09-05-18

Культурный слой

Бронзовый Пер Гюнт в сиятельном обрамлении

Новую постановку Театра оперы и балета «Пер Гюнт» зрители встретили очень радостно, особенно на фоне развала реальной жизни. Какая-то невероятная музыка норвежского классика Эдварда Грига с его горными перепадами и водопадами от лугово-озерного лиризма Сольвейг до мрачноватого и буквально инфернального мажора троллей, гномов и подземных королей.

Уж по чему, по чему, а по богатству и блеску костюмов и декораций ни один наш театр не может тягаться с Театром оперы балета. Подобное было и в данном случае — прям-таки не счесть алмазов в пламенных нарядах.

Основная сольная нагрузка легла в спектакле на две партии — Сольвейг и Ингрид. Юлия Ануфриева, что называется в расцвете творческих сил, просто продемонстрировала свое возросшее мастерство. Все повороты и наклоны головы продуманы, движения рук и ног выложены и закончены. Браво!

Кристина Кочетова чем-то напомнила Юлию пятилетней давности старанием и самоотдачей. Безусловно, уральская школа отличается темпераментом и непосредственностью, поэтому юная балерина иногда казалась просто эльфом, и было непонятно, зачем ей вообще касаться носками земли. Очень печальной и драматичной получилась Осе, мать Гюнта, у Марины Снигур.

Больше возможностей проявить себя оказалось у Виталия Пашина, Артема Зрелова, Евгения Дегтева, Ивана Юдина и Андрея Гуленко в «Танце гномов», чему способствовали и музыка, и хореография. Причем в том же «Адажио троллей» они просто потерялись в своих ужасных серых костюмах. «Арабский танец» просто потряс своим блеском и чувственностью, хотя был достаточно традиционен и напоминал конкурс танца живота.
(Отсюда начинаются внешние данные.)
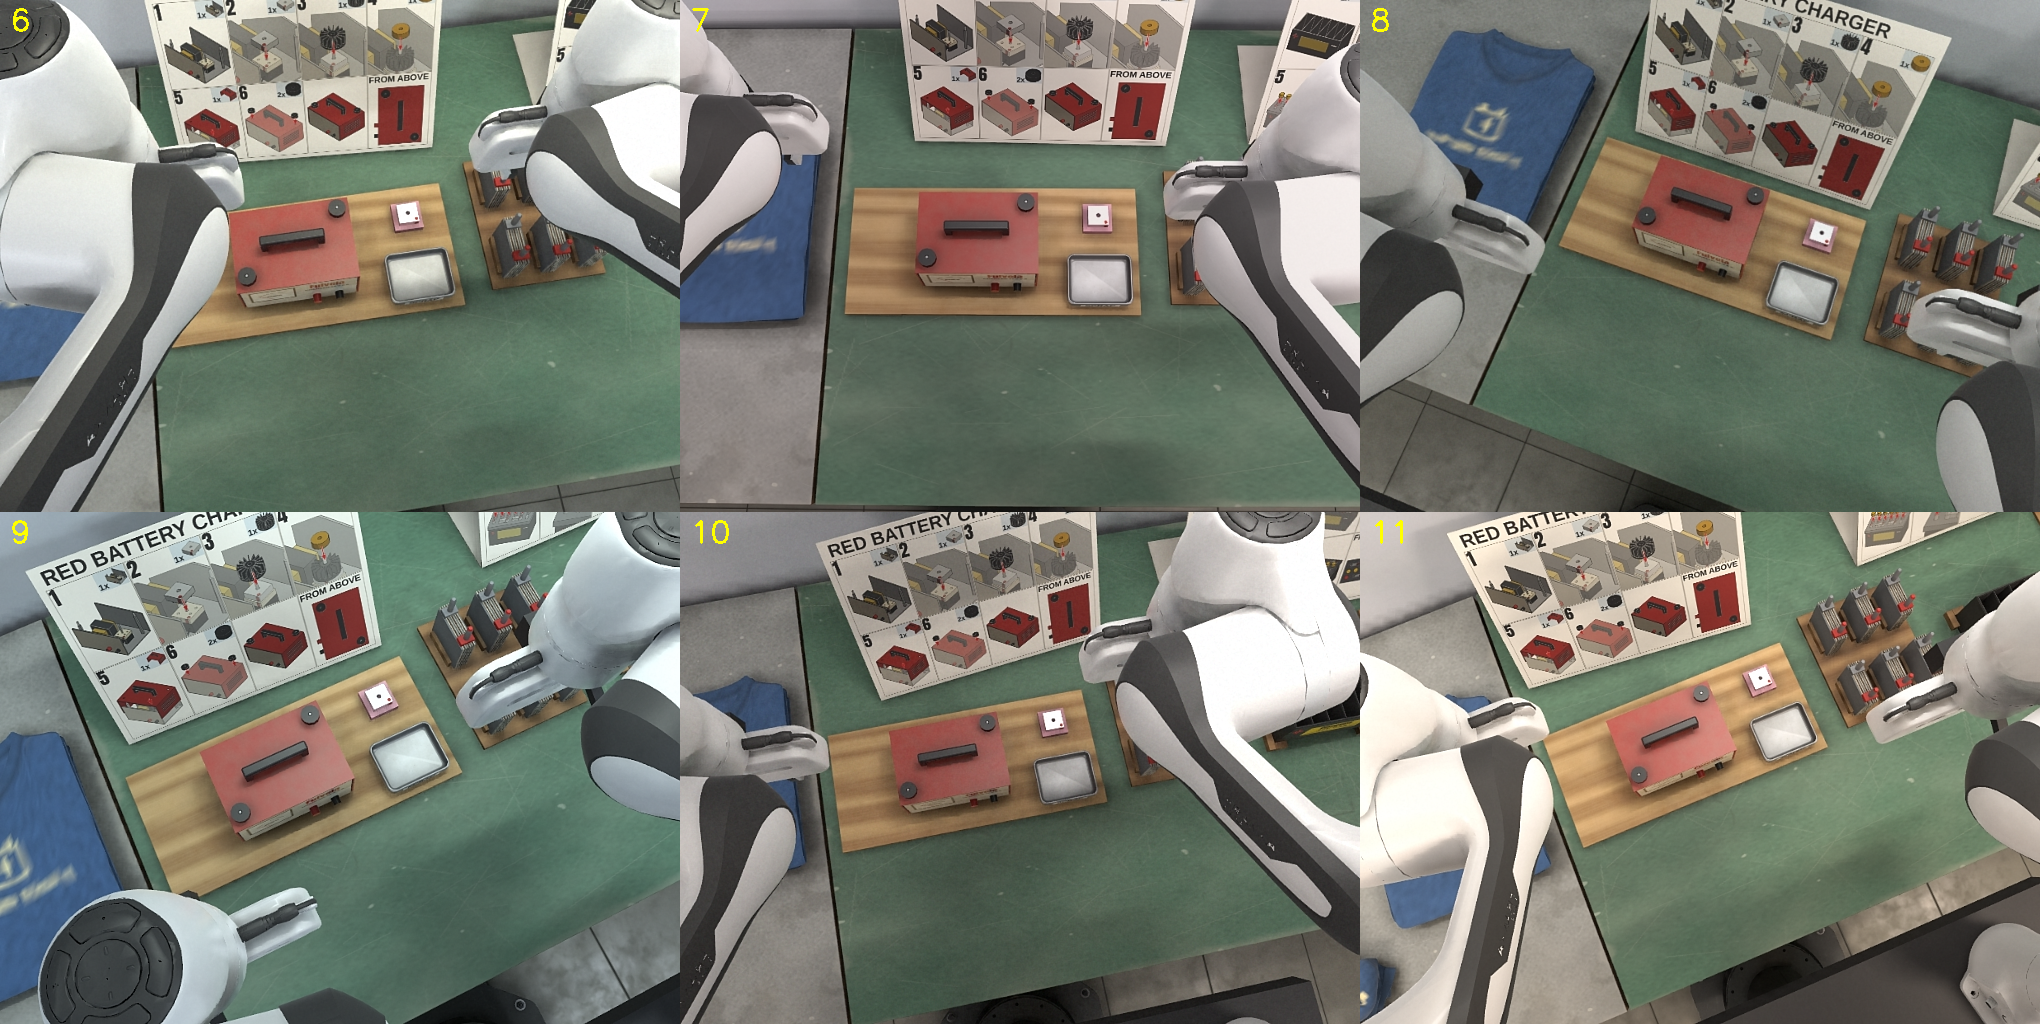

Вообще, уважаемый балетмейстер-постановщик Отар Дадишкилиани явил миру весь свой запас хореографии советской школы, но иногда не хватало чего-то нового и необычного в стиле балета Эйфмана или бродвейских штучек. Мир, в том числе и балетный, не застрял на уровне 25-го съезда КПСС и настоятельно требует ответов на вызовы именно современности. Ведь если взглянуть на привычную историю бронзового Пера Гюнта не как отвлеченного авантюриста, а в свете глобализации и шенгенских просторов, то она вполне может предстать злоключениями нелегального эмигранта или, там, узника совести. Ибо без социального подтекста драма жизни реального персонажа не выходит за рамки банального приключения, экшена, сказки.

Но, видно, наши деятели культуры сказки уж очень любят.